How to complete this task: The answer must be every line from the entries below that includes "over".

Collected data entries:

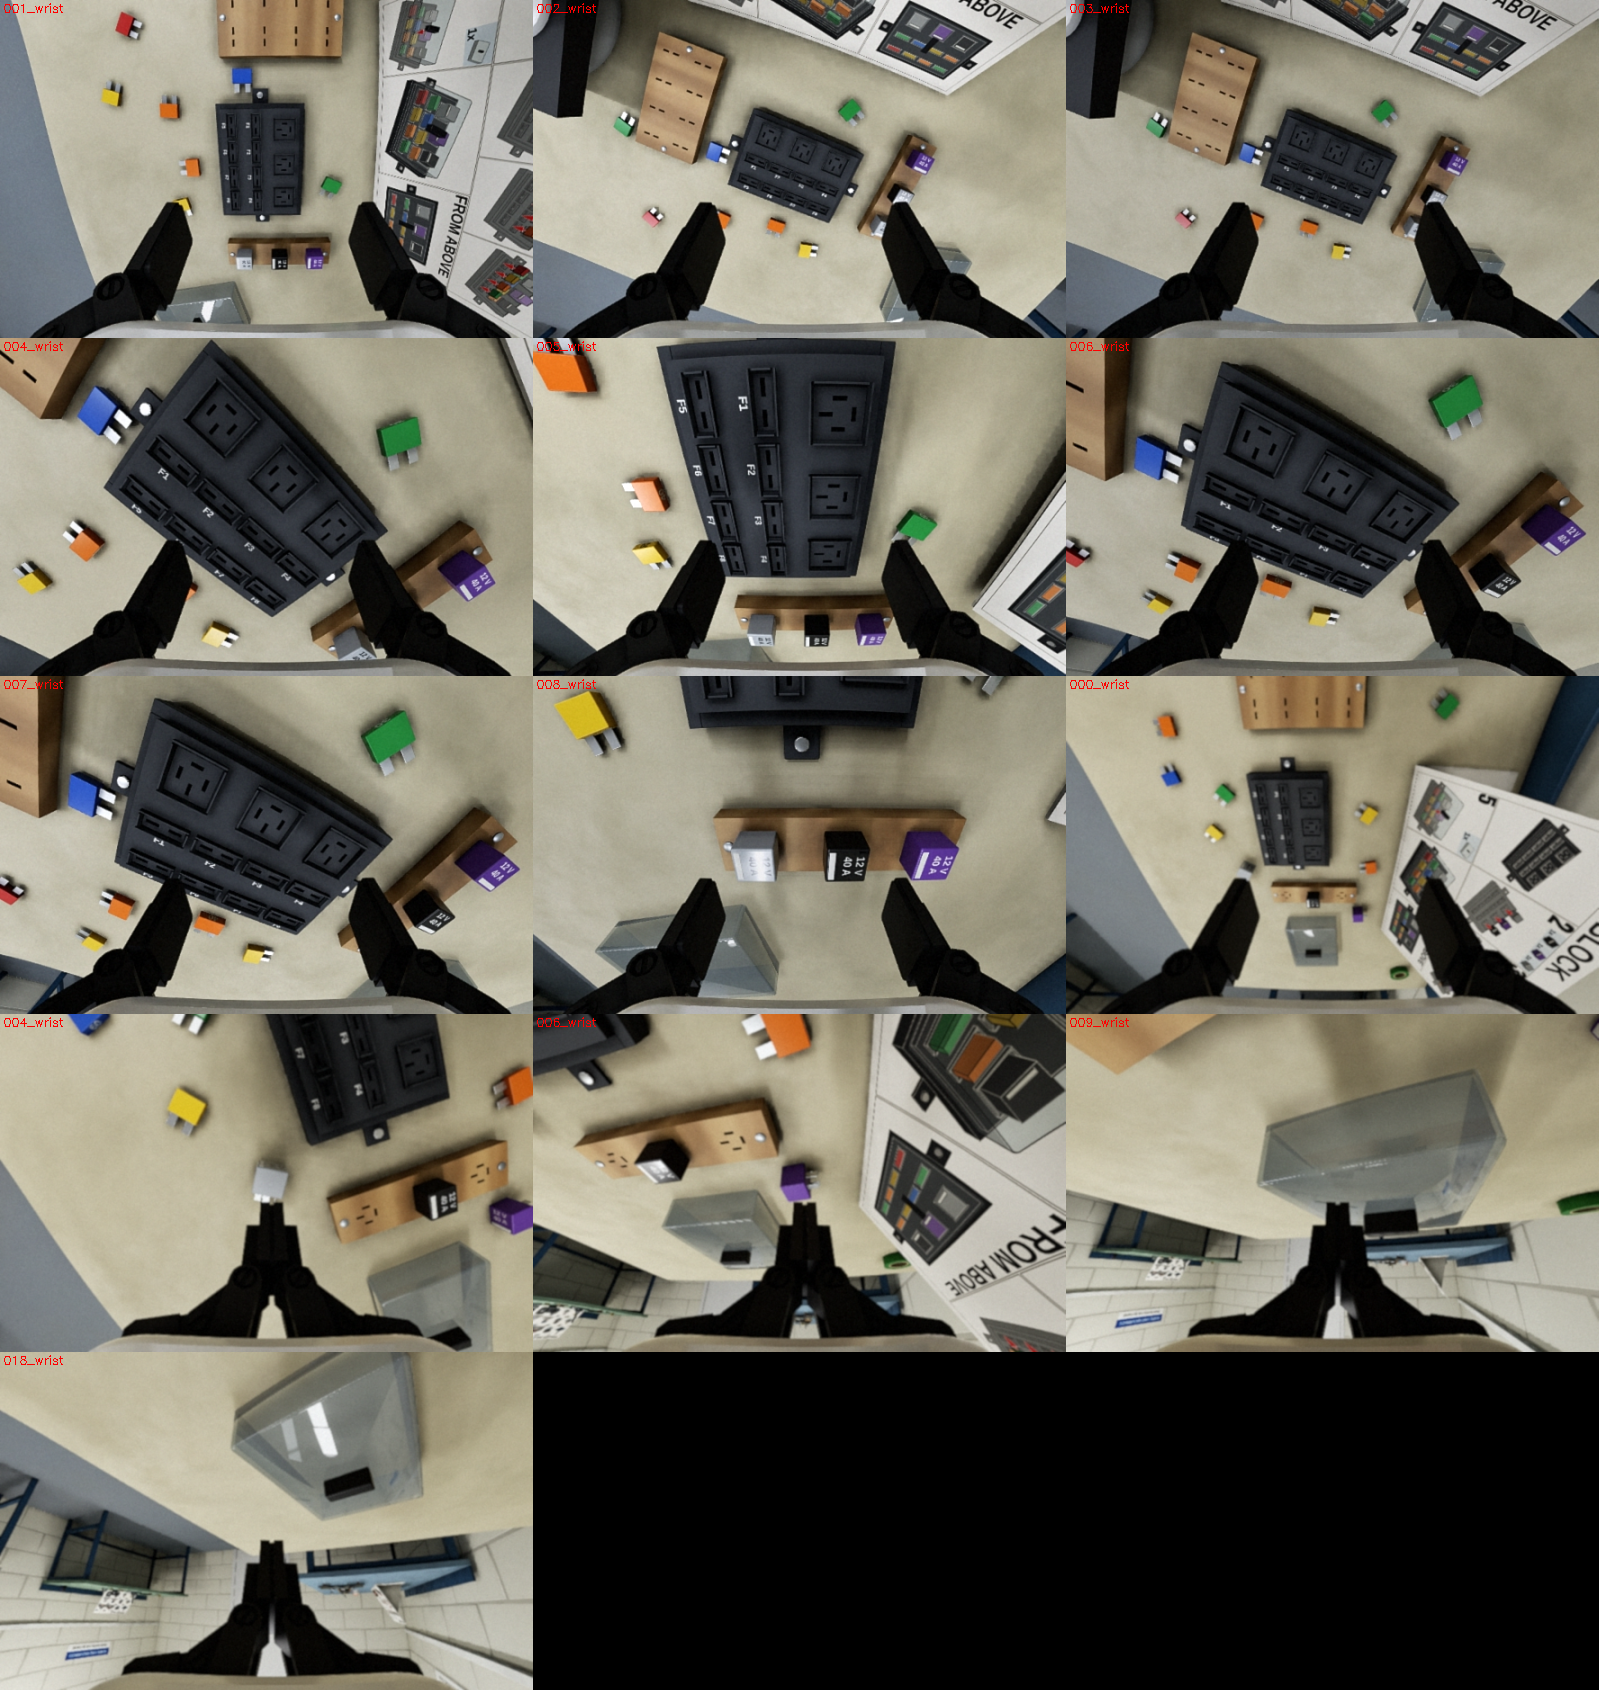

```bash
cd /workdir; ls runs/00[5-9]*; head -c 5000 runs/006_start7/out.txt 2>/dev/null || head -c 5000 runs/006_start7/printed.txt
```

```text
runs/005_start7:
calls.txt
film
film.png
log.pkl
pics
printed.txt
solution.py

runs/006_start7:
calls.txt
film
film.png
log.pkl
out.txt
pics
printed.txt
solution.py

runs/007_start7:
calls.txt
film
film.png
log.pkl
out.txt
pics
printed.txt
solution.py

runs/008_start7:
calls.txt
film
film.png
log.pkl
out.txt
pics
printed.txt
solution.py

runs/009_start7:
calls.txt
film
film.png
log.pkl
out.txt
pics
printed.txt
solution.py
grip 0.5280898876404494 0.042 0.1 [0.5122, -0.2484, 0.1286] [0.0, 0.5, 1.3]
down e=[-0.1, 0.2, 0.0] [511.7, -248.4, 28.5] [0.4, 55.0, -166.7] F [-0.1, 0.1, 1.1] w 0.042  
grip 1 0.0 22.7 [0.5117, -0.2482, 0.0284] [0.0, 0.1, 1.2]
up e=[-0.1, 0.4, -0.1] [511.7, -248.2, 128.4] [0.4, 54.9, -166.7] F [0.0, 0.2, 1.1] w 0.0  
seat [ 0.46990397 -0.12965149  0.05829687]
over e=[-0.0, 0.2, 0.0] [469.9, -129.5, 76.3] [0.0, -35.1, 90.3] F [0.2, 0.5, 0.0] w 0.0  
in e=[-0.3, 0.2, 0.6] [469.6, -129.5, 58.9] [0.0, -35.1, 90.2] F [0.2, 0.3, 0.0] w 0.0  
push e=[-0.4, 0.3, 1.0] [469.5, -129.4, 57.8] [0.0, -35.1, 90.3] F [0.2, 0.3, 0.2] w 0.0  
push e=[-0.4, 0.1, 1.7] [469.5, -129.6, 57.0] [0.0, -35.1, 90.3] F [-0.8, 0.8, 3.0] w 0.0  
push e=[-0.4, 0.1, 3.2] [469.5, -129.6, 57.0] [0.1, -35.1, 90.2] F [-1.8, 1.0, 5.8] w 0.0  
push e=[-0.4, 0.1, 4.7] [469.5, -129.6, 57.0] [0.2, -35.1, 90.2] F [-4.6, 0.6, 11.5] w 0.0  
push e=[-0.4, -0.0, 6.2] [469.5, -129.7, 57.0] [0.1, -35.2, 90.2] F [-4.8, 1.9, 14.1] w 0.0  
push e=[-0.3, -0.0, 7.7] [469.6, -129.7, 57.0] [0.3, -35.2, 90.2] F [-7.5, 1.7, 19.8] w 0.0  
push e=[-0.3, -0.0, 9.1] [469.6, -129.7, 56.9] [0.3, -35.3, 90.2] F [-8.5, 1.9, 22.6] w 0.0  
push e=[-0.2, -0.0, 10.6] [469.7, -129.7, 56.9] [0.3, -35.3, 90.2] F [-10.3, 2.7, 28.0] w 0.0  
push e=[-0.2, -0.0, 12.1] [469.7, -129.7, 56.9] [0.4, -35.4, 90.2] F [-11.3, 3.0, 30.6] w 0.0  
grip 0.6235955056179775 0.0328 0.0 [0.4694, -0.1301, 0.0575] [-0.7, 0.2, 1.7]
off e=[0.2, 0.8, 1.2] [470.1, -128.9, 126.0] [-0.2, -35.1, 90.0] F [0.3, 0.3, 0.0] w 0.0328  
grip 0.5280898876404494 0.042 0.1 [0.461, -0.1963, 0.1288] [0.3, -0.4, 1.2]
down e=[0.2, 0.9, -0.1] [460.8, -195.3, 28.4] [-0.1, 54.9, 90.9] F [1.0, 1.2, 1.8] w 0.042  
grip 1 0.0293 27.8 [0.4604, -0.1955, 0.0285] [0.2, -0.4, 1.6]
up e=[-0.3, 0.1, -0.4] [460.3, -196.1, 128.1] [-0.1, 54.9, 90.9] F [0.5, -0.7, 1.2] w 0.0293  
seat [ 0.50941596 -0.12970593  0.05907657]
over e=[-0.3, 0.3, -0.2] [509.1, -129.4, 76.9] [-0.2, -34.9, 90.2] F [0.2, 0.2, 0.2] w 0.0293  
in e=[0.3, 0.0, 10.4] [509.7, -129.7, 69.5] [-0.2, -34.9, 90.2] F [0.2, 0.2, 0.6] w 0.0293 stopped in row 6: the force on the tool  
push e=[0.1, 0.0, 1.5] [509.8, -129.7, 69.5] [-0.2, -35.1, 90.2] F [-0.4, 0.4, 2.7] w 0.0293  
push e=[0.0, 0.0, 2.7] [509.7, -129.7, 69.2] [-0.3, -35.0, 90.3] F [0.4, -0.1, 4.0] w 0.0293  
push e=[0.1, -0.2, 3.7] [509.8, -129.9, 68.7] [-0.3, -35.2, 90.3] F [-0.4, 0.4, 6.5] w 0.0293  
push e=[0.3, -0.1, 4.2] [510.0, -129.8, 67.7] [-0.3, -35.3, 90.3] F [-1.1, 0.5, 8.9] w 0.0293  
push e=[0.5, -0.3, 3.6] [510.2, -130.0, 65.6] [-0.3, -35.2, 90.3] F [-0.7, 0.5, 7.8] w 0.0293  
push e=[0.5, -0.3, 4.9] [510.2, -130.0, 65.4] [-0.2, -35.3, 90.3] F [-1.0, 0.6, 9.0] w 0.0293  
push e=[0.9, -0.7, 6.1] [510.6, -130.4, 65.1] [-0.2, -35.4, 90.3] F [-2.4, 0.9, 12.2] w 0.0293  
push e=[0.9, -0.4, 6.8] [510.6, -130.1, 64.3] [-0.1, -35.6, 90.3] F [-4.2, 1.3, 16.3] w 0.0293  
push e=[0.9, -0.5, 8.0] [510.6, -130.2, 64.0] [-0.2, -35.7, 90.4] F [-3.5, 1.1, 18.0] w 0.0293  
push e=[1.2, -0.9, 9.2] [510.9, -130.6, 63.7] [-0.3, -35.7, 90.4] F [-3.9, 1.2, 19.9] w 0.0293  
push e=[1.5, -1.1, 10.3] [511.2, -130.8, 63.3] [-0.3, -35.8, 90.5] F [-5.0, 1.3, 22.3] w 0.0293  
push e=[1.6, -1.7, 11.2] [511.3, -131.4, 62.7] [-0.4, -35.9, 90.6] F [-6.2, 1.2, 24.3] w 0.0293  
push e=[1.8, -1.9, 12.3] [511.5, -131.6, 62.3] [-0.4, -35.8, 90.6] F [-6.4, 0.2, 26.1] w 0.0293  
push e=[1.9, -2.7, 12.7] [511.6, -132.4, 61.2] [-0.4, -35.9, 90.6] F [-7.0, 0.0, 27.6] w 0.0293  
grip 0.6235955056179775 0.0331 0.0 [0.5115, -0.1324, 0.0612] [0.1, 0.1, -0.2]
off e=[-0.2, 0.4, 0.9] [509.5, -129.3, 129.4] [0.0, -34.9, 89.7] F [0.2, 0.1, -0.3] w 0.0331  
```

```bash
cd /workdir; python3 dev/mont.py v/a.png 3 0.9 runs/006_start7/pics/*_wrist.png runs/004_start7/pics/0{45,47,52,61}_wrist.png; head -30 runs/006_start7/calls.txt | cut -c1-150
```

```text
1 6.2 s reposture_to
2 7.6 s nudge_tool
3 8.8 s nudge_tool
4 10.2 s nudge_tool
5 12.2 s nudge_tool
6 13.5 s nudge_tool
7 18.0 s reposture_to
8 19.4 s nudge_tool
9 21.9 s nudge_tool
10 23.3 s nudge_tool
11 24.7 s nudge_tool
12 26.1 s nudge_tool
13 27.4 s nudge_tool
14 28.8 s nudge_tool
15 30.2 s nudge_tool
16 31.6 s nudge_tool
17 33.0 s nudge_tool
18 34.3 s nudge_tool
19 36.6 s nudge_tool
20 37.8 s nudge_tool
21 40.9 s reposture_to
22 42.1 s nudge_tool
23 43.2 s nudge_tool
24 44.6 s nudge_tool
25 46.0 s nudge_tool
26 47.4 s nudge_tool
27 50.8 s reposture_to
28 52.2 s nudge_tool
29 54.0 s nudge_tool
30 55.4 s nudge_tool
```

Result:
over e=[-0.0, 0.2, 0.0] [469.9, -129.5, 76.3] [0.0, -35.1, 90.3] F [0.2, 0.5, 0.0] w 0.0  
over e=[-0.3, 0.3, -0.2] [509.1, -129.4, 76.9] [-0.2, -34.9, 90.2] F [0.2, 0.2, 0.2] w 0.0293  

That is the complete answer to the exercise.